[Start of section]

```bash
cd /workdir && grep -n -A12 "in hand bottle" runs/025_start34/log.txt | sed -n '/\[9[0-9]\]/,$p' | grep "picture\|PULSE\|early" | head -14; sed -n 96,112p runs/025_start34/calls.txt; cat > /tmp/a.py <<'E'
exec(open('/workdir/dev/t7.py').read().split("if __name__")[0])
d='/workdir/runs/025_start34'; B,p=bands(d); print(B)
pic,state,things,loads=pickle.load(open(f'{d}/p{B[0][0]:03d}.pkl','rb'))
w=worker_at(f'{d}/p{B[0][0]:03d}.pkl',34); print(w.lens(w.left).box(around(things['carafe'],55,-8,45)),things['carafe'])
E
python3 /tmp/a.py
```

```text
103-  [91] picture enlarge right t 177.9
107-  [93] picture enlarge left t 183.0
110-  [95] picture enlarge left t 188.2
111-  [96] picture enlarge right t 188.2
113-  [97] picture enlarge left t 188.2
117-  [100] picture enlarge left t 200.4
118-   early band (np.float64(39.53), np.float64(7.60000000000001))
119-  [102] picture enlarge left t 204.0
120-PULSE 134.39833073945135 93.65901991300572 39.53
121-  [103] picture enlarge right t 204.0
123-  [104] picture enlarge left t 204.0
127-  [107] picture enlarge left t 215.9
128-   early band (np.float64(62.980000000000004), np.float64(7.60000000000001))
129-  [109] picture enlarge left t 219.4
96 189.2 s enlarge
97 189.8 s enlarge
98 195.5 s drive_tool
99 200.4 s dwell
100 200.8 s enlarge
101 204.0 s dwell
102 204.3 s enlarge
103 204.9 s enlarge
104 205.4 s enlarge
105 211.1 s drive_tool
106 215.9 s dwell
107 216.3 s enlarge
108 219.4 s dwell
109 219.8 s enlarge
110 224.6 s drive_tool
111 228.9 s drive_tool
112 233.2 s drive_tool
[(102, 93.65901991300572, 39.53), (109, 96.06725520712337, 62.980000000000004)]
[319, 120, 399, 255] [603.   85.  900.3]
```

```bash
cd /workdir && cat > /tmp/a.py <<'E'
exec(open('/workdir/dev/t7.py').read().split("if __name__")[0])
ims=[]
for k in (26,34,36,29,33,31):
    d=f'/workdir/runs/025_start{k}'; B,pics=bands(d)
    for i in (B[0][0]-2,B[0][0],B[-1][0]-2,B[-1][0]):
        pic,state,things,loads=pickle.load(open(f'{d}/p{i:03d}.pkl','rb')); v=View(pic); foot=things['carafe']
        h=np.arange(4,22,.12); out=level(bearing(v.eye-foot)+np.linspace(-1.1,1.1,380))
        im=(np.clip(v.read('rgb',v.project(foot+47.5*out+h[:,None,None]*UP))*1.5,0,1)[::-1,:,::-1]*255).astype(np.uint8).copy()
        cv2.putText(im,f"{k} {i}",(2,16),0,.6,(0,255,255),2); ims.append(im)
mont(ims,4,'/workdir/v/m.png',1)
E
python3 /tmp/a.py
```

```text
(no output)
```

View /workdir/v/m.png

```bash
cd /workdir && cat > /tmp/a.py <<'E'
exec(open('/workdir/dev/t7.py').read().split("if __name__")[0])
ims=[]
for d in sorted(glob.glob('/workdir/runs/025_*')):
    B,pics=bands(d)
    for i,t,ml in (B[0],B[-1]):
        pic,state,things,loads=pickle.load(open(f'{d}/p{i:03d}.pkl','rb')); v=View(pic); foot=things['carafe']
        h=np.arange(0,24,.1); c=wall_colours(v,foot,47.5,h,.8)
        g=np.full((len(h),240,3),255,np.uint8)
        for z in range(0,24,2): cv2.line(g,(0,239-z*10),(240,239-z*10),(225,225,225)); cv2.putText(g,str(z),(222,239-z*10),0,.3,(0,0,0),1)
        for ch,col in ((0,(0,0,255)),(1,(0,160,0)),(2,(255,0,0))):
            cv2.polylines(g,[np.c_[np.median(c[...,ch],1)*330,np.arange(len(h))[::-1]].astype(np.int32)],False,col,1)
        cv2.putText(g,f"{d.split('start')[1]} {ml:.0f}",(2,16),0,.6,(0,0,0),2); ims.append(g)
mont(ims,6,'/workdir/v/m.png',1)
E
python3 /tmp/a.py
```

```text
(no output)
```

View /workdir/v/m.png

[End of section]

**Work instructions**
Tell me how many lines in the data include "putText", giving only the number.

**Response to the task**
3